Wesfarmers, the Australian owner of DIY chain Homebase, has seen its share price drop almost 5% following news that 2,000 Homebase staff could be axed and up to 40 UK stores shut.
Wesfarmers, which owns Homebase’s parent firm Bunnings UK, said today that trading at the chain had been “poor” as it revealed a £454m impairment charge linked to its acquisition of the retailer.
In a statement to the stock market, Wesfarmers managing director Rob Scott said. “The Homebase acquisition has been below our expectations which is obviously disappointing.

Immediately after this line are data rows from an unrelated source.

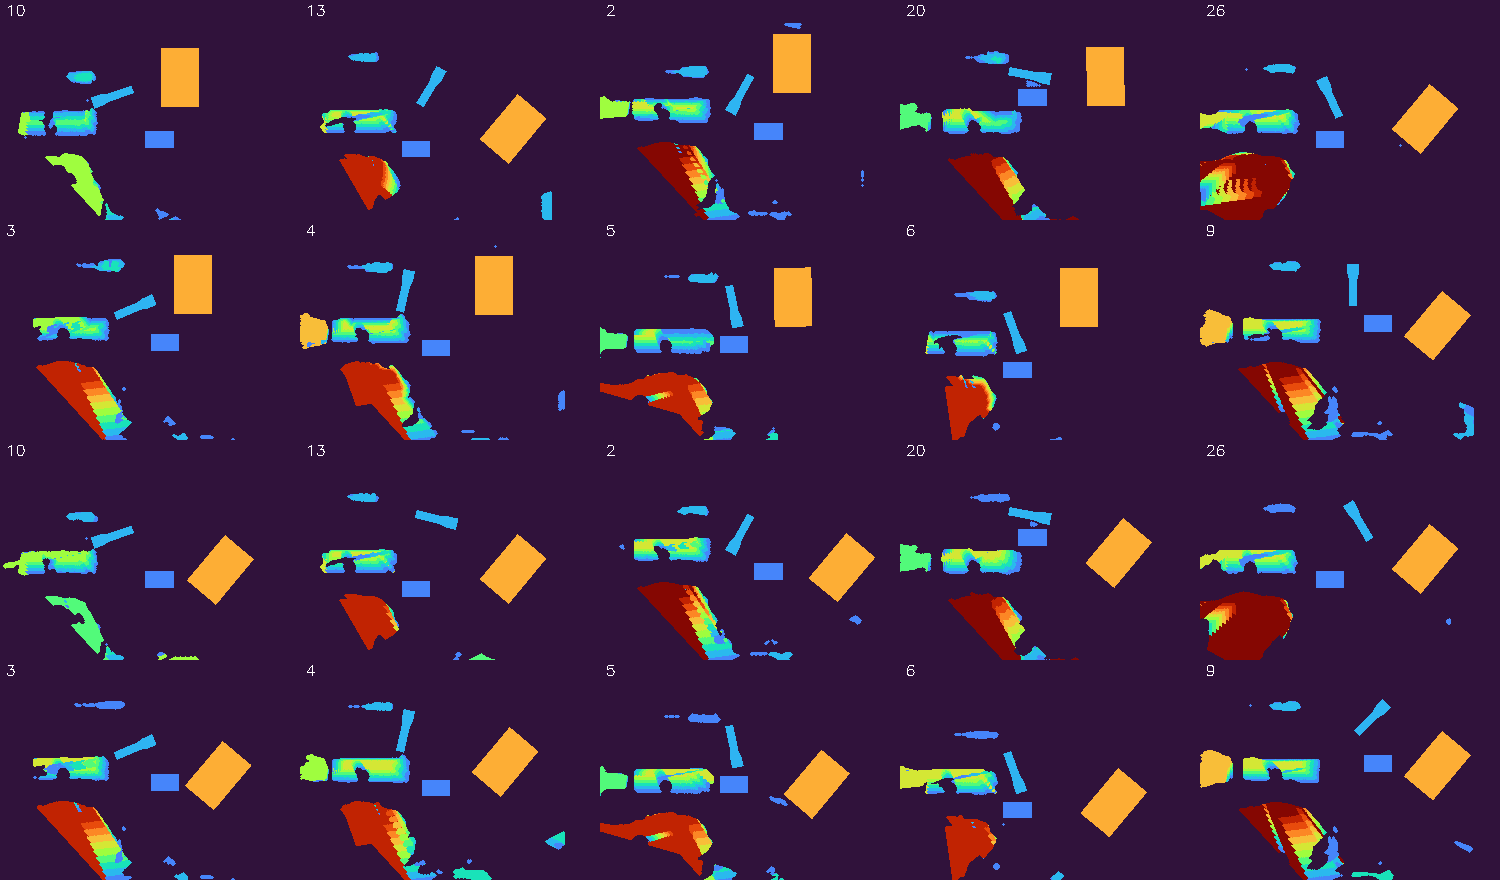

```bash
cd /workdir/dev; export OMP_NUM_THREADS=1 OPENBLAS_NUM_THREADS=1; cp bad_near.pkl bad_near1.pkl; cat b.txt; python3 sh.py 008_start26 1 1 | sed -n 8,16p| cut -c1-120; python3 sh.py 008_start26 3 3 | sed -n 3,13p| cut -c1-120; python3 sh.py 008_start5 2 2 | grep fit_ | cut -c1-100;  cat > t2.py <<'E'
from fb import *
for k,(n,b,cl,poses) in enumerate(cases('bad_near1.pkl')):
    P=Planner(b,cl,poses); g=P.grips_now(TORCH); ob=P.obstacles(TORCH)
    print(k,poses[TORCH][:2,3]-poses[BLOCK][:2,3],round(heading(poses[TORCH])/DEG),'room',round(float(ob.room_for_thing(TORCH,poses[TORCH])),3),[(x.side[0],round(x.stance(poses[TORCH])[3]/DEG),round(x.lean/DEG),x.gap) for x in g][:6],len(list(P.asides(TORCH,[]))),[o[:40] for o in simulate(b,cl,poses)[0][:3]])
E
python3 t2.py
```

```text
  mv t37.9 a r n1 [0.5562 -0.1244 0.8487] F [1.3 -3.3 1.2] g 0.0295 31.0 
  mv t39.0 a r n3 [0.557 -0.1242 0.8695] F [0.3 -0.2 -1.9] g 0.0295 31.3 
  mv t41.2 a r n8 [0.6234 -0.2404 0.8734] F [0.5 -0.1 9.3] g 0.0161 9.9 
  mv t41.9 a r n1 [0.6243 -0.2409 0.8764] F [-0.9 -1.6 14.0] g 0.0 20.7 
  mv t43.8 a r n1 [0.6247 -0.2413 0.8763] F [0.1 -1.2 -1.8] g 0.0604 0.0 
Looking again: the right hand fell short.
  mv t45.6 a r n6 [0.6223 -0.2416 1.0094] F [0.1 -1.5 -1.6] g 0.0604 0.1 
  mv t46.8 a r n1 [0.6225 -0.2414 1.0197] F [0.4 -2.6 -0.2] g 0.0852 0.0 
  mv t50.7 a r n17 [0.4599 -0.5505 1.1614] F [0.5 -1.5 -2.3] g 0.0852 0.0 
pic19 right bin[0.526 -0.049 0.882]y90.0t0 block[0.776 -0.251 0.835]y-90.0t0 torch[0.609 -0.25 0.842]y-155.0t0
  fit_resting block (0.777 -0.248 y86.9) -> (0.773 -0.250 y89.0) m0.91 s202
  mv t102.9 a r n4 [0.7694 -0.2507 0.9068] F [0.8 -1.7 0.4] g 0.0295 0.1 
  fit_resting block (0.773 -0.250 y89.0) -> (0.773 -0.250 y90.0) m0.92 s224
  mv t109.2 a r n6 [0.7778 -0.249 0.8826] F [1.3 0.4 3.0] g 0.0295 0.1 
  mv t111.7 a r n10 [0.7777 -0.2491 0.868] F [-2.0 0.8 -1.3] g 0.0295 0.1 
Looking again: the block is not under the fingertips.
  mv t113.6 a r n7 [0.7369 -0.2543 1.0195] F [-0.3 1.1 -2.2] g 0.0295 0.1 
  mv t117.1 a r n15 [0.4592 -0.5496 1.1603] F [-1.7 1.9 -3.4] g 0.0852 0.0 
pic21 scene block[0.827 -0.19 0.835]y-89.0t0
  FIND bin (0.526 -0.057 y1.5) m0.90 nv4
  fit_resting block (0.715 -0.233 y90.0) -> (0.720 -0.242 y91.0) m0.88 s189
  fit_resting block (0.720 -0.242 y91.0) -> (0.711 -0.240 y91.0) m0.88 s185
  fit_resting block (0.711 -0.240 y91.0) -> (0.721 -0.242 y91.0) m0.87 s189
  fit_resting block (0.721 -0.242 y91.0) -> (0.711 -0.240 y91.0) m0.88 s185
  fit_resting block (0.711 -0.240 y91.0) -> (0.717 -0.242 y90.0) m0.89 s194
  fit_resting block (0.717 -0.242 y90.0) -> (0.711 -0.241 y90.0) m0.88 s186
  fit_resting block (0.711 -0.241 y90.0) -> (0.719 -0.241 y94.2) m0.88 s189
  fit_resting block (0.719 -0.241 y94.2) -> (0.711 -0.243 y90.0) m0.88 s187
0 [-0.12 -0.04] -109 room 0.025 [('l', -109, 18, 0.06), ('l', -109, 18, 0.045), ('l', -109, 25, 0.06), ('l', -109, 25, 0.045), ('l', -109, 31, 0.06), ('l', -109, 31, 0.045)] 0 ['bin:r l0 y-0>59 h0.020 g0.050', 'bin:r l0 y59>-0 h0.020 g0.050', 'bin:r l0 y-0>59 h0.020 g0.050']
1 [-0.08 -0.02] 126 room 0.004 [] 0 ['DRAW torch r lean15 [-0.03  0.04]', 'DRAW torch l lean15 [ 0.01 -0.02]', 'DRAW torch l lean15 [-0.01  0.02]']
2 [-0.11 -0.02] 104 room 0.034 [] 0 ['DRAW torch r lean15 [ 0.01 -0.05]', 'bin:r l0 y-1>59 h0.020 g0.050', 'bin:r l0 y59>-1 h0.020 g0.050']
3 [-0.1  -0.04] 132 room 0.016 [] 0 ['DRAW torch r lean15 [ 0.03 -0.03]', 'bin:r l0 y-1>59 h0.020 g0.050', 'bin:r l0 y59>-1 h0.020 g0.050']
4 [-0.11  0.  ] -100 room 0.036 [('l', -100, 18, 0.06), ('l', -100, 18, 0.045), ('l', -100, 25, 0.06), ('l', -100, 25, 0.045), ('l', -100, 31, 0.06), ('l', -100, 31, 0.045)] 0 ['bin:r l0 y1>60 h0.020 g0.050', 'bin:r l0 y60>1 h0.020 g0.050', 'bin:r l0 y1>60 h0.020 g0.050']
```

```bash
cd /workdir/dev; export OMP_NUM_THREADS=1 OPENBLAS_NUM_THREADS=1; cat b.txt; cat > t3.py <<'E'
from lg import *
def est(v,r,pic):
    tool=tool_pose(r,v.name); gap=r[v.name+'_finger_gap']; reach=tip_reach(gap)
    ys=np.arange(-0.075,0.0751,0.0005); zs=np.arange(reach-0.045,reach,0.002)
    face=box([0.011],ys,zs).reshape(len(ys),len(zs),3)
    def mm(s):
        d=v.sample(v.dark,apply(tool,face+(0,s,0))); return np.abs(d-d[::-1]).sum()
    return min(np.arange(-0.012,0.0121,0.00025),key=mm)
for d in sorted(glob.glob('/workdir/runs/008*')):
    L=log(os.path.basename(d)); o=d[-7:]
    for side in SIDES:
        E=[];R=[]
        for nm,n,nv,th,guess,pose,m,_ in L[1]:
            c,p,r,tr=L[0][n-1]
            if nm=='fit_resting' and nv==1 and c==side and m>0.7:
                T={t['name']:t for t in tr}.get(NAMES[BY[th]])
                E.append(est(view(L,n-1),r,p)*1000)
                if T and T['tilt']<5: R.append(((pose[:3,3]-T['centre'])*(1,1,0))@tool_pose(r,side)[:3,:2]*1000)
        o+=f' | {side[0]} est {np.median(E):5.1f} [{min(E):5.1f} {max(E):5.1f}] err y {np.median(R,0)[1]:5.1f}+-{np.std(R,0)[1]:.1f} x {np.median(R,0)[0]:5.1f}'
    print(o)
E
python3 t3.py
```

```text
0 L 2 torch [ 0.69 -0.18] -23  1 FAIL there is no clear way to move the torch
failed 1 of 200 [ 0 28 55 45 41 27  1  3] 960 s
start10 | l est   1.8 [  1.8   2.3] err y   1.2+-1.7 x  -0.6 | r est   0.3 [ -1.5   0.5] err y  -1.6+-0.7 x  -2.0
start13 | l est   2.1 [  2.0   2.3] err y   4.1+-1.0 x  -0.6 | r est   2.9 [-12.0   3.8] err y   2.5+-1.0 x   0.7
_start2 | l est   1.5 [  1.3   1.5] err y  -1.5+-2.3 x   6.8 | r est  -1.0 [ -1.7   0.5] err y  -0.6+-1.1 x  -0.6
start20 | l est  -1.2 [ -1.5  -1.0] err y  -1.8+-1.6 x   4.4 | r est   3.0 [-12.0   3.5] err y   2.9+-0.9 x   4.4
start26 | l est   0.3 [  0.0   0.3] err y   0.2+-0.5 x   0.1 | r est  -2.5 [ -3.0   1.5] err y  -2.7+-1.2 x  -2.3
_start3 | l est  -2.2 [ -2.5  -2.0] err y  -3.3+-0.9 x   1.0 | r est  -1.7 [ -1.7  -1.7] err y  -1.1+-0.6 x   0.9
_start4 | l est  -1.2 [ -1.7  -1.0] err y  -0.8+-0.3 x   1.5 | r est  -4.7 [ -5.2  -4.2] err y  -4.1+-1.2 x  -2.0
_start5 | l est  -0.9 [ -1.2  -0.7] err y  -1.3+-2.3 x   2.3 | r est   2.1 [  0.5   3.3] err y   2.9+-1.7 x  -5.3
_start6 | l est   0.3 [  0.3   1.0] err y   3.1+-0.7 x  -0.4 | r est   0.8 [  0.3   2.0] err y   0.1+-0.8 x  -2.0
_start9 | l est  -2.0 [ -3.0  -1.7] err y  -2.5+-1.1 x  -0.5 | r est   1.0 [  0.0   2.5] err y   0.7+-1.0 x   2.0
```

“In light of this, a review of Bunnings UK has commenced to identify the actions required to improve shareholder returns,”
The group also confirmed that between 20 and 40 of the worst performing Homebase stores could be shut. Homebase operates from 250 stores across the county and employs 12,000 in total in the UK.
Poor trading at Homebase is expected to drag Bunnings into an underlying loss of £97m for the first half of the year, Wesfarmers confirmed.
“We need to address underperformance in our portfolio that is detracting from positive performance in other areas, and the announcement today sets out decisive actions to achieve this,” Scott added.
Bunnings acquired Homebase in 2016 in a £340m deal and has been attempting to reinvigorate the brand.
As well as refurbishing selected stores and competing harder on prices, Homebase is in the process of being rebranded as Bunnings.
Wesfarmers said that its review will evaluate the performance of rebranded pilot stores to “inform the future plans for Bunnings UK”.
In addition, Peter ‘PJ’ Davis, managing director Bunnings UK & Ireland, who lead the move into the UK, is to retire from the business with Damian McGloughlin taking his place.